Jul 19, 2012 - By Christina George, Staff WriterSearch-and-rescue crews retrieved a New York woman who was injured during a hike with her husband near Gannett Peak.
"She was brought into Lander at about 2:30 this morning," Fremont County Sheriff's Capt. Ryan Lee said Wednesday. "I know they stopped at the Lander hospital but am not sure of her conditions at this time or if she's been taken to another facility."
According to the sheriff's office dispatch log, authorities received information at 3:03 p.m. Tuesday about an emergency alarm locator that had been activated three times near Klondike Lake south of Gannett Peak in the Shoshone National Forest.

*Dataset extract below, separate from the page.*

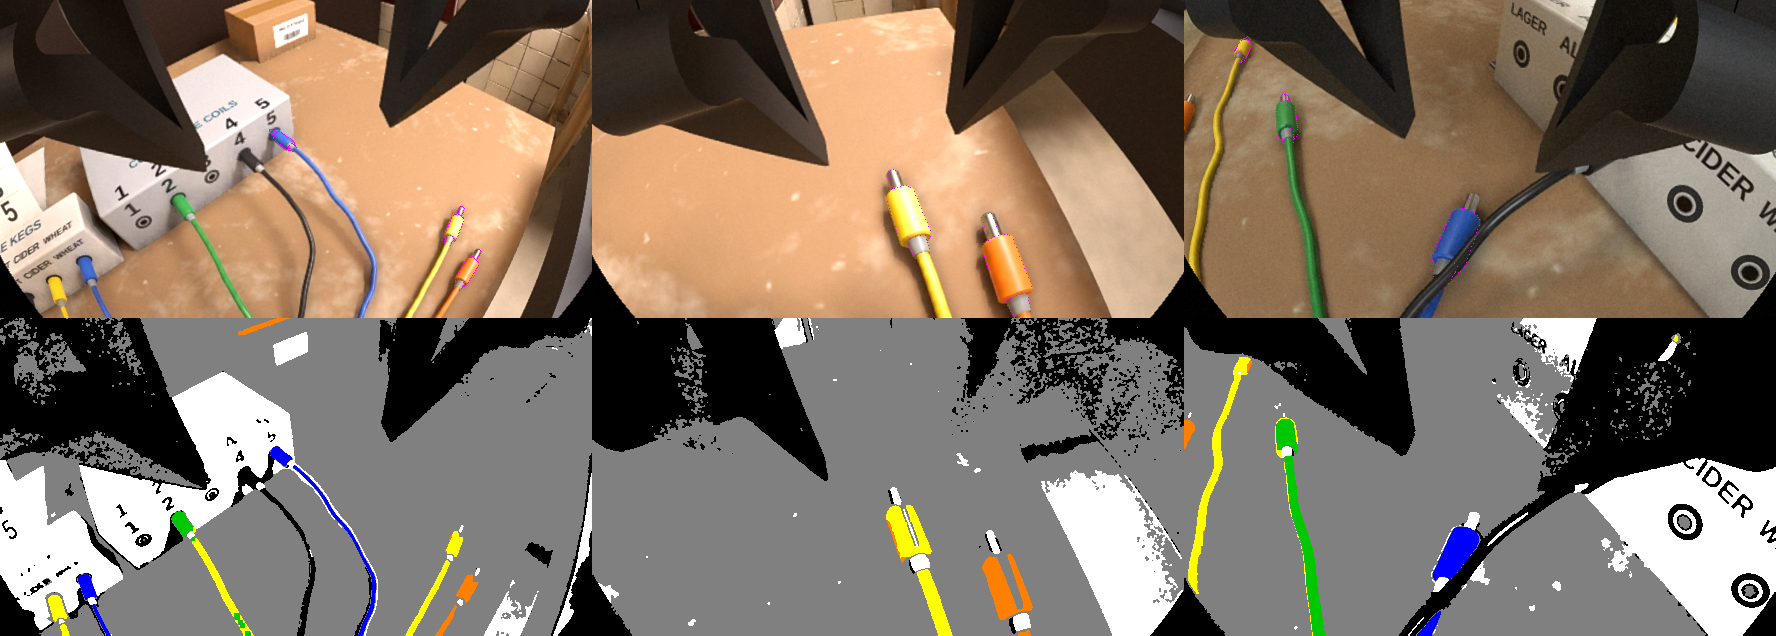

Lee said the victim's husband activated the alarm device, which is a satellite messenger that can dispatch emergency responders to the GPS location.
"We received the coordinates of the emergency. However, it took some time to actually locate the victim due to the extreme country they were in," Lee said.
He said the couple was reportedly attempting to traverse a boulder field when the 36-year-old woman received an open compound fracture to her femur, resulting in shock and severe blood loss.
Lee described the area as steep terrain and near Gannett Creek. It's about 26 miles west of Crowheart near Gannett Peak, which is the highest point in the state at 13,809 feet.
Lee said the sheriff's office coordinated the rescue mission with the use of a Sublette County Search and Rescue helicopter and professional mountain climbers associated with the Lander Search and Rescue division.
Because of weight concerns with the helicopter, Lee said the seven-member crew was flown into the area in three separated trips. Once they arrived, they launched ground and air searches throughout the evening.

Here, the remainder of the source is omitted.